Four Smartphone Platforms to Dominate the Market
For any software developers bemoaning the pain of having to rewrite apps for each of the many smartphone platforms, there was good news in the fourth quarter of 2009. A developer could reach 75% of the smartphones sold in that quarter by supporting just three platforms, Nokia/Symbian, RIM OS and Apple iPhone OS, according to figures from research firm Strategy Analytics.
Supporting the same three platforms would have enabled a developer to only reach two-thirds of the smartphones sold worldwide in the fourth quarter of 2008. Less fragmentation isn't the only positive trend - the overall pie is substantially bigger. Strategy Analytics estimates that 174 million smartphones were sold in the whole of 2009, compared with 151 million in 2008. If each smartphone has a useful life of two years, that suggests there are more than 300 million smartphones in circulation today around the world.
Big three or big four?
So, should developers be focusing on just the three leading platforms? Probably not. As Google's Android still has plenty of momentum, we could soon be looking at a big four, rather than a big three. But most developers would probably welcome that - a strong performance by Android in 2010 would help cement its position, at the expense of Windows Mobile and LiMo, as the preferred platform for any handset vendor without their own operating system.
As the smartphone market grows further and developers gain greater economies of scale, supporting four key platforms sounds manageable for even small software shops. But those four platforms will mask a lot of complexity - within the Nokia/Symbian ecosystem, there are many different devices with a wide range of capabilities. This is also becoming true of Android and even within the tightly-controlled Apple and RIM stables, not all devices are created equal.
Still, it is clear fragmentation should be less of an issue going forward, particularly if the web mark-up language HTML5 is widely-adopted, paving the way for sophisticated web apps that will be able to run in any high-end browser. Although Apple, in particular, won't want to see its grip on the apps market weakened by web standards that cut across plsatforms, healthy competition between the four leading ecosystems should ensure that HTML5 will eventually win through.





Just because the platforms dominate it doesn't mean that life is any easier for developers. Nor should it be.
It isn't easier because you can't be certain that an appliction will run on all phones with a particular platform. You can't write a single Symbian version, you have to know which handset, which version of the OS and sometimes even which operator load. We'll see application that run on an iPhone 3GS but not a 3G or iPad, and it's already starting to happen with Android too.

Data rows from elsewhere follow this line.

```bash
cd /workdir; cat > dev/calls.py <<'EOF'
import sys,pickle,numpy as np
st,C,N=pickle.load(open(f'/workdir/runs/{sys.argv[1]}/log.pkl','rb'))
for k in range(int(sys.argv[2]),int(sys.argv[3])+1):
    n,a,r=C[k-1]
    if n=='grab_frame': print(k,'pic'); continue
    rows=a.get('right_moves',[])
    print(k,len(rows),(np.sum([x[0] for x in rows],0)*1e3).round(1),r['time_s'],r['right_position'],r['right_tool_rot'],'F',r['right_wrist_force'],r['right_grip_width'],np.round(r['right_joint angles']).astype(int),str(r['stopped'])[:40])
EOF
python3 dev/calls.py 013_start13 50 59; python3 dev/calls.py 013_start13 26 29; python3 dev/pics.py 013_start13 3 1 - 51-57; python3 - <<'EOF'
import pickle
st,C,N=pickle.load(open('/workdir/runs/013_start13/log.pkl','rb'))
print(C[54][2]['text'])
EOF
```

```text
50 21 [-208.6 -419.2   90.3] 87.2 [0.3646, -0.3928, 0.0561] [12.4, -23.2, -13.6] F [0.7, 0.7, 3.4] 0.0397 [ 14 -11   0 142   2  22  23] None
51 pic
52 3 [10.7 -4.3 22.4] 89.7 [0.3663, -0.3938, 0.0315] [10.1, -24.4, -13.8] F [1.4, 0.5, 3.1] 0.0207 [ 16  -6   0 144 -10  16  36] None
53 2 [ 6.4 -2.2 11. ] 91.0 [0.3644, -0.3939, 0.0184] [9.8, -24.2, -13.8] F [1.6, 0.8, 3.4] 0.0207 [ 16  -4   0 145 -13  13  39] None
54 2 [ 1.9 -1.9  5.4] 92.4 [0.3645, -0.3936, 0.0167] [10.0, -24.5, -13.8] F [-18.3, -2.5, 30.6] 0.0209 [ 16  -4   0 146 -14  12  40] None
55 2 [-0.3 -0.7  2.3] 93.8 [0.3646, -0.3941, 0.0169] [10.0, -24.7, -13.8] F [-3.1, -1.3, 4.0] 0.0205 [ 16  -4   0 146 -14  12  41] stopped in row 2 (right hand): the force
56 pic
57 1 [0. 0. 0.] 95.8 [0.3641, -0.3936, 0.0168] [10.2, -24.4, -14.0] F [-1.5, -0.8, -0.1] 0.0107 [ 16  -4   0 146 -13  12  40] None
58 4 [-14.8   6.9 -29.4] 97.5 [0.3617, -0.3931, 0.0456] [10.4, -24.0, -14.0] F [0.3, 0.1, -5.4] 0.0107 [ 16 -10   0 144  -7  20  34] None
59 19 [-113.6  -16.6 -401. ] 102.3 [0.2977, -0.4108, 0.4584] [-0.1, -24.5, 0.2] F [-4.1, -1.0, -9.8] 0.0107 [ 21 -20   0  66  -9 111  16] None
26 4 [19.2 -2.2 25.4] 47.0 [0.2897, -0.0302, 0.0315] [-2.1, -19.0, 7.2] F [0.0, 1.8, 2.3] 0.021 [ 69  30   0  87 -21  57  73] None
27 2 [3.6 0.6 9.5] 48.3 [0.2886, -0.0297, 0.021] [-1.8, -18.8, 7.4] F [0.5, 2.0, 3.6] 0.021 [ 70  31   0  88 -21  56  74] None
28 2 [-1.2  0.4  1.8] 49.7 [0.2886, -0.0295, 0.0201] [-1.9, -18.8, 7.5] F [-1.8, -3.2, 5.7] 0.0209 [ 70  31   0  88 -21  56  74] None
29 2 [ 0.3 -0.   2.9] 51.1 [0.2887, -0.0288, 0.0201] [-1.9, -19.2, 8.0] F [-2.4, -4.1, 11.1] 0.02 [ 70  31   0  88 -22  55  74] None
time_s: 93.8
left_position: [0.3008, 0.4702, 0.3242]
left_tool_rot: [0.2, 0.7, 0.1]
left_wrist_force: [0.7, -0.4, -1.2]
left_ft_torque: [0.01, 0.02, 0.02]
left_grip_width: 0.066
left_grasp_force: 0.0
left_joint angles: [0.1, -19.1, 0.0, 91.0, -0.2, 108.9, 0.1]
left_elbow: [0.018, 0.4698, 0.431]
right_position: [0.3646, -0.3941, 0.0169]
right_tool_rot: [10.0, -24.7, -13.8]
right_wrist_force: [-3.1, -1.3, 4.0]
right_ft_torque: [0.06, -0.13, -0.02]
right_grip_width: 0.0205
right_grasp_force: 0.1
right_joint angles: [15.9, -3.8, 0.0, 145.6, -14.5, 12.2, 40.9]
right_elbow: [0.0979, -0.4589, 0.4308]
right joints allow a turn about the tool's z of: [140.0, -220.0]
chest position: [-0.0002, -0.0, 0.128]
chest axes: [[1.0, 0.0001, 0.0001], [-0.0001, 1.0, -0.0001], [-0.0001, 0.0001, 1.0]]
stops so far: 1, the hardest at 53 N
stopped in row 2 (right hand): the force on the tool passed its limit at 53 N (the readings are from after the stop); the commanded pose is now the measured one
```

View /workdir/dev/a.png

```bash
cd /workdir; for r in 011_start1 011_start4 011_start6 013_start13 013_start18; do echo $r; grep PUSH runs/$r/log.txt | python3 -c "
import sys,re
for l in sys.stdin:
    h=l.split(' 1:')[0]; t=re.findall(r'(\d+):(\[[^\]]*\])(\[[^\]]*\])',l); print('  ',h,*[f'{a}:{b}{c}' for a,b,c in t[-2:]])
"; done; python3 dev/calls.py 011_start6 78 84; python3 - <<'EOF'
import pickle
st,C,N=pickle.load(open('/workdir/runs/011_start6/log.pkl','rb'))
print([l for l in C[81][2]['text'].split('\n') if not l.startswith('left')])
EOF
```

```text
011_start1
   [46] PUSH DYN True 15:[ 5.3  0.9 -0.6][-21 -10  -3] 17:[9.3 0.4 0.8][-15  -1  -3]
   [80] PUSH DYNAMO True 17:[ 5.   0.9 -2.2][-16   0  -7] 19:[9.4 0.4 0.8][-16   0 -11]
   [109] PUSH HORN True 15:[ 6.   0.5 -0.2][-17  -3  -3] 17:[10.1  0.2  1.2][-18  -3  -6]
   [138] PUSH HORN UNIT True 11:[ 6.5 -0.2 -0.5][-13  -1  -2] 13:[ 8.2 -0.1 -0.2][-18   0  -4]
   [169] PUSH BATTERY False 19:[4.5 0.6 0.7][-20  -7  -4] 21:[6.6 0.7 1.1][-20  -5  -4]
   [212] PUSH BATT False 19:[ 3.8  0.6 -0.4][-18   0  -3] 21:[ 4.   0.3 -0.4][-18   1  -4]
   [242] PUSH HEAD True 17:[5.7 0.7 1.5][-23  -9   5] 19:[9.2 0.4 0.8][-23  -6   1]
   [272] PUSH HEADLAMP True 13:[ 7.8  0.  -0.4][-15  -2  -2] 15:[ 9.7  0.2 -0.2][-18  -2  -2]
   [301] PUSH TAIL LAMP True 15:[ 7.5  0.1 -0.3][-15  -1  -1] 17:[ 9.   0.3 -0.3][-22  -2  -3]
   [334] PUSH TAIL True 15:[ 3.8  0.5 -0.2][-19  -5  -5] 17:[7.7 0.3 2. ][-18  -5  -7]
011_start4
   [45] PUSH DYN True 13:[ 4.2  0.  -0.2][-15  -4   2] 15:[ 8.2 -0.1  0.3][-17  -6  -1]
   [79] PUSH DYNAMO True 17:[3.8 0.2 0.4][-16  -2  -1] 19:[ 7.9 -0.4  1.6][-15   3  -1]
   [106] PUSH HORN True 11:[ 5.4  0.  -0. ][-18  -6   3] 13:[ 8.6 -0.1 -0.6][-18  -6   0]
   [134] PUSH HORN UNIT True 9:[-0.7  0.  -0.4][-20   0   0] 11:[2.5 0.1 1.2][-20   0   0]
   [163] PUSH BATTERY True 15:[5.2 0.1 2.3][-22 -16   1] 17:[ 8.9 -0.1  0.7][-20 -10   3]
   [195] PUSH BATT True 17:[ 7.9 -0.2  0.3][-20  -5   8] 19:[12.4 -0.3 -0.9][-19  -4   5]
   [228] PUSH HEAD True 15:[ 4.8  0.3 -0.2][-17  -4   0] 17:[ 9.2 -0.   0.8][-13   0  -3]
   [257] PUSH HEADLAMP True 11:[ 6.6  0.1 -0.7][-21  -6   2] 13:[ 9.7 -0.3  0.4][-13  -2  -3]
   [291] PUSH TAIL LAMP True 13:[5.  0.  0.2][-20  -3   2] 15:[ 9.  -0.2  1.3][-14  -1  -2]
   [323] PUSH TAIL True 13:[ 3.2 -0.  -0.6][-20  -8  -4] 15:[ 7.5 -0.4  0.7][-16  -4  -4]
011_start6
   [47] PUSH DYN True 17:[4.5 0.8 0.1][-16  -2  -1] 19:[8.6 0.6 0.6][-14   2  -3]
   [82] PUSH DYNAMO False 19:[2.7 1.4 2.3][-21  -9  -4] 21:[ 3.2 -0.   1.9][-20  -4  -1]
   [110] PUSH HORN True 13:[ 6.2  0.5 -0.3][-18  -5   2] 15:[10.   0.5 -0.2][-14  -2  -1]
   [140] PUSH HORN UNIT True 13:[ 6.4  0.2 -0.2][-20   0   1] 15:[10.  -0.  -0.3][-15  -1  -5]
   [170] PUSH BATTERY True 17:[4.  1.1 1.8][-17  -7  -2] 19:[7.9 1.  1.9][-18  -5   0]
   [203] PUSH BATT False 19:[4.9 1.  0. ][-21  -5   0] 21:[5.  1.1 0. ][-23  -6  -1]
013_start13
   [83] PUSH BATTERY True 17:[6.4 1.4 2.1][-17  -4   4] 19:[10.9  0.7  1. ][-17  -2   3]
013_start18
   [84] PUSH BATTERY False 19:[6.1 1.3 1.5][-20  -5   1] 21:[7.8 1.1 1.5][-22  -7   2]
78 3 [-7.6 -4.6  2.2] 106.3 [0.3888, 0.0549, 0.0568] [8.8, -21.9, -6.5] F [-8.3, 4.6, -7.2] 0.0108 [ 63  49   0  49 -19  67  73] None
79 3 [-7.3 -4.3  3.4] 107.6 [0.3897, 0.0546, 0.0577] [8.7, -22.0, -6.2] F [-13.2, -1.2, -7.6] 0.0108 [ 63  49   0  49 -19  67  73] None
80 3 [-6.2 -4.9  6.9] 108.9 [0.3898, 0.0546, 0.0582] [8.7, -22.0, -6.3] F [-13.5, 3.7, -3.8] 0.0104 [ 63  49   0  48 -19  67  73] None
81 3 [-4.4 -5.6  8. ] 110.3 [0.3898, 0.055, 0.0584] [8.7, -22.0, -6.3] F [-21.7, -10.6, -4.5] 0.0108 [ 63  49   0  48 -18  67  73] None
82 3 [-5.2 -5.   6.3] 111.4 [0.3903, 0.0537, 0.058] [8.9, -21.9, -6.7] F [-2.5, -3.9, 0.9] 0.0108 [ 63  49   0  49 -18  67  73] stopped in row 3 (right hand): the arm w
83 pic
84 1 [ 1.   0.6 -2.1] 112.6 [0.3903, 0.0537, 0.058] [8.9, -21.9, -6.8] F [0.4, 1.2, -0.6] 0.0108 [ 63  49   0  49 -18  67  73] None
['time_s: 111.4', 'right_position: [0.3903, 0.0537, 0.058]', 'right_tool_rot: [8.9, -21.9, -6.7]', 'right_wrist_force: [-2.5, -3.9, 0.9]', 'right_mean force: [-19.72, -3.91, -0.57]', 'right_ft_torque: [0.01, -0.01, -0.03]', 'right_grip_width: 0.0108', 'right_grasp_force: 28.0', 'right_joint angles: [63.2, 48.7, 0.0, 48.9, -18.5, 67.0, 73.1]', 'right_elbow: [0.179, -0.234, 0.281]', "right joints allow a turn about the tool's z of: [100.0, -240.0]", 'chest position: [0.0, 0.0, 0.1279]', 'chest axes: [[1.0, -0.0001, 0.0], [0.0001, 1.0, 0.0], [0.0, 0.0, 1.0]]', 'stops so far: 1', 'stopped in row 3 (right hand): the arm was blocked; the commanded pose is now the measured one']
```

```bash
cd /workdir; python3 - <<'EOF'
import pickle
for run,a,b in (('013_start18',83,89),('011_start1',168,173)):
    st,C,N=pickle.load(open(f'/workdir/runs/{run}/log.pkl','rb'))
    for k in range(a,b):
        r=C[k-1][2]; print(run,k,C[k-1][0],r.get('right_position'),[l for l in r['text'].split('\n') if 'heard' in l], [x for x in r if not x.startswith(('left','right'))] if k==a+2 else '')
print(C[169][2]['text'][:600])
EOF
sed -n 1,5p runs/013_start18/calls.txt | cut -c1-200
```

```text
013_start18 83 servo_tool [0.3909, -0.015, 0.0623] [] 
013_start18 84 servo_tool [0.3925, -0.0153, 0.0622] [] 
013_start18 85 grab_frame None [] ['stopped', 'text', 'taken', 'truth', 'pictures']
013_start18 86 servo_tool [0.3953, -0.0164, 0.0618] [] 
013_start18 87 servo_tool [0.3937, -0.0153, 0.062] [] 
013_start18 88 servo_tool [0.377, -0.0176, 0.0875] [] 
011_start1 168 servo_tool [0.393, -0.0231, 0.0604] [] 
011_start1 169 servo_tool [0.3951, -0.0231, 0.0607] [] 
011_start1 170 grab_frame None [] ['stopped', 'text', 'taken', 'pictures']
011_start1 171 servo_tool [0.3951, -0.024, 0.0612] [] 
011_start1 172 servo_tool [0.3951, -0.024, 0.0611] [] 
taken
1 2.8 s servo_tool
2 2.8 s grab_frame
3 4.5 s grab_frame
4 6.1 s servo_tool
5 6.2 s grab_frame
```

This is A Good Thing, because really an application should exploit a handset to the fullest, If it's got a bigger screen that should be used for more varied information; not just the same information scaled up. If it has touch it should be exploited, the same for a trackball or qwerty. Too many Blackberry applications are simple Java programs that don't even know there is a keyboard because the basic java version is written for a phone with a 12 key Bell keypad.
And beyond this remember that Smartphones are a fifth of the mobile phone market. We might think of iPhone as a huge success but apple has only sold 33million iPhones and iPod Touches combined (they have never released seperate figures). We don't know how many 2G iPhones are still in use, but if, at a generous guess we say there are 20 million iPhones in use they represent 0.5% of the global phone market.
HTML5 is all very well for pocket computers ("The device formerly known as the cellphone") but it's not the solution for the 4billion.